5. Since the order of removal became administratively final when BIA dismissed Petitioner's appeal and since stay of the removal has not been issued, a challenge to the new period of post-removal-order detention would appear to be premature at this time.

6. Here, it appears that Petitioner has been subject to his final order of removal less than the presumptively-reasonable six-month period at this time. To state a claim under Zadvydas, the six-month presumptively reasonable removal period must have expired at the time the Petition is filed; any earlier challenge to post-removal-order detention is premature and subject to dismissal. See, e.g., Rodney, 340 F. App'x at 764-65; Akinvale v. Ashcroft, 287 F.3d 1050, 1051 (11th Cir. 2002). Such dismissal would be without prejudice to any claim Petitioner may have cause to assert should his future post-removal-order detention become unconstitutionally prolonged.

7. Section 1231(a)(2) requires the detention of aliens during the 90-day removal period and permits detention thereafter up a presumptively-reasonable six-month period. See Zadvydas v. Davis, 533 U.S. 678 (2001). Once the presumptively reasonable six-month period of post-removal-order detention has passed, a detained alien must be released if he can establish that removal is not reasonably foreseeable. That is, the alien bears the initial burden of establishing that there is "good reason to believe that there is no significant likelihood of removal in the reasonably foreseeable future," after which the government must come forward with evidence to rebut that showing. Zadvydas, 533 U.S. at 699-701. There is no absolute entitlement to release at the end of the six-month presumptively-reasonable removal period.

8. Respondents assert that the Department of Homeland Security is in the process of obtaining travel documents to effect Petitioner's removal from the United States. See ECF No. 19. Petitioner has not shown that it is unlikely that he will be removed in the foreseeable future.

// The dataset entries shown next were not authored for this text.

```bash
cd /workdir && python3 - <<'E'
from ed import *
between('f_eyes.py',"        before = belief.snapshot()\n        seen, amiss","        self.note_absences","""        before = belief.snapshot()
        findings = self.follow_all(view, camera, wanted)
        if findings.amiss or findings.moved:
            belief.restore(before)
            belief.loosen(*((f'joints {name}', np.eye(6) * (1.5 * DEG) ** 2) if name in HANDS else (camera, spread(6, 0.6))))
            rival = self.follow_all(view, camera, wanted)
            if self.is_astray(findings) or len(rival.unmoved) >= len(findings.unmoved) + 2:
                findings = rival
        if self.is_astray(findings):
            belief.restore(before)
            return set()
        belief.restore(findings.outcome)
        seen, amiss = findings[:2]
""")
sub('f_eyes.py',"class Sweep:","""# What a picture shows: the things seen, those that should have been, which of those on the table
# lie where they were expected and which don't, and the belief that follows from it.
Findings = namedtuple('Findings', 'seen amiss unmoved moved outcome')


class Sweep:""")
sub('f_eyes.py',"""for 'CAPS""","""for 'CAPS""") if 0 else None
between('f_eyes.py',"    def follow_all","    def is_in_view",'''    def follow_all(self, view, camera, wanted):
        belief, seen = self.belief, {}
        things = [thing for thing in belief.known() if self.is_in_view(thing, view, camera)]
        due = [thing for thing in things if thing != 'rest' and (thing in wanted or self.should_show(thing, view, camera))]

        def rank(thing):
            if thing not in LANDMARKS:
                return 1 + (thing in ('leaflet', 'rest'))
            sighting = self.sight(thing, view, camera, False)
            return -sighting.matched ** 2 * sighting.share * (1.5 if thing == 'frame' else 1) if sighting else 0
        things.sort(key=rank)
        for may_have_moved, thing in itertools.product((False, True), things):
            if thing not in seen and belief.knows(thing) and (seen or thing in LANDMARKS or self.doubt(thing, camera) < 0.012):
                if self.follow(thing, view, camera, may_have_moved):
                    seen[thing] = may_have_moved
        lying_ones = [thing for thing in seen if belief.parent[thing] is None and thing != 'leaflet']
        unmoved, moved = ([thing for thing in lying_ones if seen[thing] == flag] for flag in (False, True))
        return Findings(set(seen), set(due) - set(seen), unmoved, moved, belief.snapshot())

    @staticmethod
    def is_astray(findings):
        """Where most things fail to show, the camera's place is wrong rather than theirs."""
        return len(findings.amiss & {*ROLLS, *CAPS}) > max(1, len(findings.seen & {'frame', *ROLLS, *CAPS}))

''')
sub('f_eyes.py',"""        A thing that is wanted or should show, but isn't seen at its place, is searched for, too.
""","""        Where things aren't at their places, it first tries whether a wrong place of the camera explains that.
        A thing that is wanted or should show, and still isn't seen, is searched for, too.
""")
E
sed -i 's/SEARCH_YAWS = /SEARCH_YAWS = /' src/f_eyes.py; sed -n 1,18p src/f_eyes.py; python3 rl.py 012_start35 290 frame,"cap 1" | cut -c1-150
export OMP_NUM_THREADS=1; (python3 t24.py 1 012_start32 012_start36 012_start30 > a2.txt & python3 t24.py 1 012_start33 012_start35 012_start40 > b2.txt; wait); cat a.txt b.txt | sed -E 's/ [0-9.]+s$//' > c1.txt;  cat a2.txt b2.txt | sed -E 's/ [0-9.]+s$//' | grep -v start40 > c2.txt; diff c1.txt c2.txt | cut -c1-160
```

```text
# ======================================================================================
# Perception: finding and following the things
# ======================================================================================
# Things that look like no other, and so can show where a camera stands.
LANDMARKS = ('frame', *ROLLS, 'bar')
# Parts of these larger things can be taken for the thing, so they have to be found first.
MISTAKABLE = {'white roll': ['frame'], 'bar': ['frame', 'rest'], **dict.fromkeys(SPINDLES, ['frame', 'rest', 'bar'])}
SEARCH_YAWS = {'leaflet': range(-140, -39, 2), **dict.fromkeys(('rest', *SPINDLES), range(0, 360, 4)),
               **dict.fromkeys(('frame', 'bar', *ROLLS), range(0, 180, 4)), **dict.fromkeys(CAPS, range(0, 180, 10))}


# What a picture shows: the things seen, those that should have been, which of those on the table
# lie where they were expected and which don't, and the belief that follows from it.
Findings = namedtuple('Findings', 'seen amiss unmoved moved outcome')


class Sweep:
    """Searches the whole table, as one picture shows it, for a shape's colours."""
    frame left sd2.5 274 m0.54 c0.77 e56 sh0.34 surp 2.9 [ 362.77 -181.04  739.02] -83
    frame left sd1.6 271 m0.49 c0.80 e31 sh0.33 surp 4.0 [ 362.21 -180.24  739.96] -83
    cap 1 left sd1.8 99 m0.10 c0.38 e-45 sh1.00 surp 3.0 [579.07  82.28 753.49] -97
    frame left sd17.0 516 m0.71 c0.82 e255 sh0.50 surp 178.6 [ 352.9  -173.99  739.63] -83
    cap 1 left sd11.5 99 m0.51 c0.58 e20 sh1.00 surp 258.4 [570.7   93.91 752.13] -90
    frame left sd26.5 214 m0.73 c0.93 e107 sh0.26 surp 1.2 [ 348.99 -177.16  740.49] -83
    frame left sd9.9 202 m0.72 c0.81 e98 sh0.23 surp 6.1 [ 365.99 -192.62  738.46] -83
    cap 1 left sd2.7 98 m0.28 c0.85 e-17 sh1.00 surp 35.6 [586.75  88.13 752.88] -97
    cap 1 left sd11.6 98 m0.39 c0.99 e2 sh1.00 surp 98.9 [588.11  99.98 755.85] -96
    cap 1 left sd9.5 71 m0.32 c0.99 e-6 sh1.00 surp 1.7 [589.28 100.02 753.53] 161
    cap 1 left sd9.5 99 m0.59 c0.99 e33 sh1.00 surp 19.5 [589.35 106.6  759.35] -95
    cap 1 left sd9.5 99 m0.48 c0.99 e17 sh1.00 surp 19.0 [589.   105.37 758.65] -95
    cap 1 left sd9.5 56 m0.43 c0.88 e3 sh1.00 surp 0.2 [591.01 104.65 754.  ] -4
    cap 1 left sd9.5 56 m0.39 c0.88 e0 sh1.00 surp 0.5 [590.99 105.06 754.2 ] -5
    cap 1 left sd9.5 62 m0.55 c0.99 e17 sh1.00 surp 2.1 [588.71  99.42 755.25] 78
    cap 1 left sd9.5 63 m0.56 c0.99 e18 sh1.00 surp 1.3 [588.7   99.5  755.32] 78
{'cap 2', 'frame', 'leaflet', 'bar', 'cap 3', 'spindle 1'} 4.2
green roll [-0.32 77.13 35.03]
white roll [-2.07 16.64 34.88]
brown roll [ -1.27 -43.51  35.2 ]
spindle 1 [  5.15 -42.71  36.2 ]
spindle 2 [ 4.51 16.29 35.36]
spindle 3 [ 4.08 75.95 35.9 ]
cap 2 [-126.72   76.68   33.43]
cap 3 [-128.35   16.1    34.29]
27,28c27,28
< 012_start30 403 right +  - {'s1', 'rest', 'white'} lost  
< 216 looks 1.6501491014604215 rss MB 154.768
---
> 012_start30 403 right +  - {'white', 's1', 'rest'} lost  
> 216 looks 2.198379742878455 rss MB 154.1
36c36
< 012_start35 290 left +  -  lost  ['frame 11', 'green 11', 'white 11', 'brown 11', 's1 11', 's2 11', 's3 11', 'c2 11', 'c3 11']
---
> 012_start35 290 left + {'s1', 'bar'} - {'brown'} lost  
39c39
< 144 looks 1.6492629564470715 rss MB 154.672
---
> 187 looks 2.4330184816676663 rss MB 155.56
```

9. The Petition as originally filed will be dismissed as moot. To the extent that Petitioner now intends to challenge his post-removal-order detention subsequent to the BIA decision, that challenge will be dismissed without prejudice as premature. An appropriate order follows.

FootNotes


1. "An order of removal made by the immigration judge at the conclusion of proceedings ... shall become final ... [u]pon dismissal of an appeal by the Board of Immigration Appeals." 8 C.F.R. § 1241.1(a). During the removal period, "the Attorney General shall detain the alien." 8 U.S.C. § 1231(a)(2).
2. As noted by the Court of Appeals for the Eleventh Circuit in De La Teja, 321 F.3d at 1363, because Petitioner is now subject to a final order of removal, he will not be subject to pre-removal-order detention in the future, so the narrow exception for cases that are capable of repetition yet evading review cannot apply here.